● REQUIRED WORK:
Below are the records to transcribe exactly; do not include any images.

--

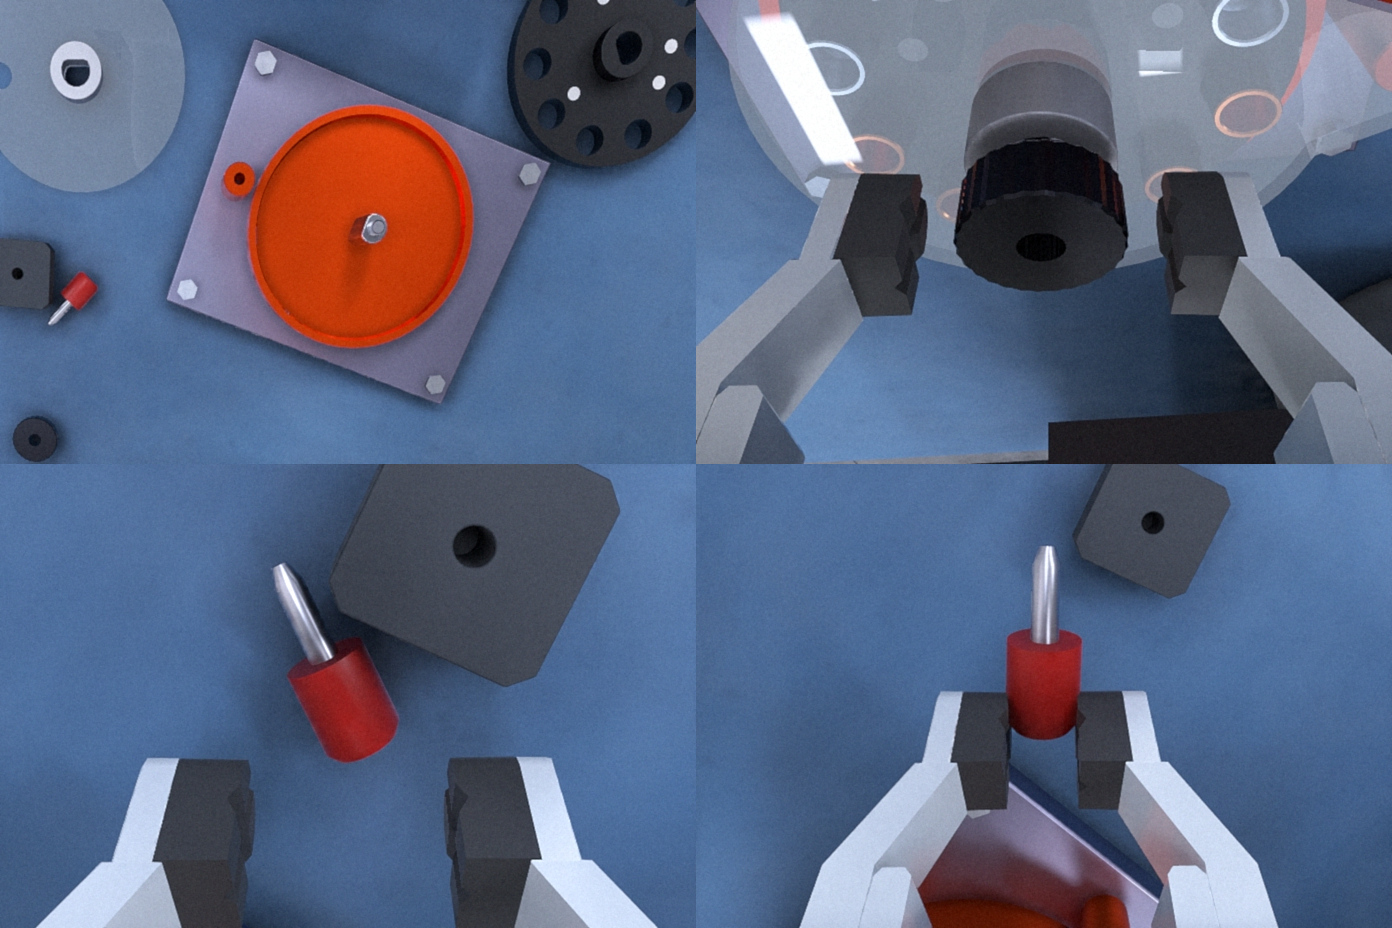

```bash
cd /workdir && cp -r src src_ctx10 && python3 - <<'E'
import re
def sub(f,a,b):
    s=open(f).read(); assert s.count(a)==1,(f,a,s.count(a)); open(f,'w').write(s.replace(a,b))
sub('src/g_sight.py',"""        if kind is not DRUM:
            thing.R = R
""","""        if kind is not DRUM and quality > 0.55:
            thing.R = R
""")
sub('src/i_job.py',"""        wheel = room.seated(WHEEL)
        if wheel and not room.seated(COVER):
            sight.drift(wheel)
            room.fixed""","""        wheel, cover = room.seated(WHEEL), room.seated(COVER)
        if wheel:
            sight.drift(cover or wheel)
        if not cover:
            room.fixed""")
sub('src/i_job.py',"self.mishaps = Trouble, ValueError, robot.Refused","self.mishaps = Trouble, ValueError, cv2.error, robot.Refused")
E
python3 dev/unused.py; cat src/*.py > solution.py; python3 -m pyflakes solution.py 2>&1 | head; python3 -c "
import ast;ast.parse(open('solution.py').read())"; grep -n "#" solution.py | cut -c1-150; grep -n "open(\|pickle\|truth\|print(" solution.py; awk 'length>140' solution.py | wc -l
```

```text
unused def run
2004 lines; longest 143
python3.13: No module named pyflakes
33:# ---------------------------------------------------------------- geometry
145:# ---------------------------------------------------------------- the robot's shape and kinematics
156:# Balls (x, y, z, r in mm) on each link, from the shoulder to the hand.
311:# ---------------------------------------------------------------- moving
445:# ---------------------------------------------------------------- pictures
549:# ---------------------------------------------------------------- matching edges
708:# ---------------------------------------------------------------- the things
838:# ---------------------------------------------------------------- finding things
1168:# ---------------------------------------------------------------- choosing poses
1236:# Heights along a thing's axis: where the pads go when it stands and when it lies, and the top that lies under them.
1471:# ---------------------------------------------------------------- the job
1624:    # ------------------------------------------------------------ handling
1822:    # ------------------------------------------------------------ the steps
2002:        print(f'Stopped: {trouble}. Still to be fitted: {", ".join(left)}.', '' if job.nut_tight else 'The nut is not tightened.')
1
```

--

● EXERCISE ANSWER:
```bash
cd /workdir && cp -r src src_ctx10 && python3 - <<'E'
import re
def sub(f,a,b):
    s=open(f).read(); assert s.count(a)==1,(f,a,s.count(a)); open(f,'w').write(s.replace(a,b))
sub('src/g_sight.py',"""        if kind is not DRUM:
            thing.R = R
""","""        if kind is not DRUM and quality > 0.55:
            thing.R = R
""")
sub('src/i_job.py',"""        wheel = room.seated(WHEEL)
        if wheel and not room.seated(COVER):
            sight.drift(wheel)
            room.fixed""","""        wheel, cover = room.seated(WHEEL), room.seated(COVER)
        if wheel:
            sight.drift(cover or wheel)
        if not cover:
            room.fixed""")
sub('src/i_job.py',"self.mishaps = Trouble, ValueError, robot.Refused","self.mishaps = Trouble, ValueError, cv2.error, robot.Refused")
E
python3 dev/unused.py; cat src/*.py > solution.py; python3 -m pyflakes solution.py 2>&1 | head; python3 -c "
import ast;ast.parse(open('solution.py').read())"; grep -n "#" solution.py | cut -c1-150; grep -n "open(\|pickle\|truth\|print(" solution.py; awk 'length>140' solution.py | wc -l
```

```text
unused def run
2004 lines; longest 143
python3.13: No module named pyflakes
33:# ---------------------------------------------------------------- geometry
145:# ---------------------------------------------------------------- the robot's shape and kinematics
156:# Balls (x, y, z, r in mm) on each link, from the shoulder to the hand.
311:# ---------------------------------------------------------------- moving
445:# ---------------------------------------------------------------- pictures
549:# ---------------------------------------------------------------- matching edges
708:# ---------------------------------------------------------------- the things
838:# ---------------------------------------------------------------- finding things
1168:# ---------------------------------------------------------------- choosing poses
1236:# Heights along a thing's axis: where the pads go when it stands and when it lies, and the top that lies under them.
1471:# ---------------------------------------------------------------- the job
1624:    # ------------------------------------------------------------ handling
1822:    # ------------------------------------------------------------ the steps
2002:        print(f'Stopped: {trouble}. Still to be fitted: {", ".join(left)}.', '' if job.nut_tight else 'The nut is not tightened.')
1
```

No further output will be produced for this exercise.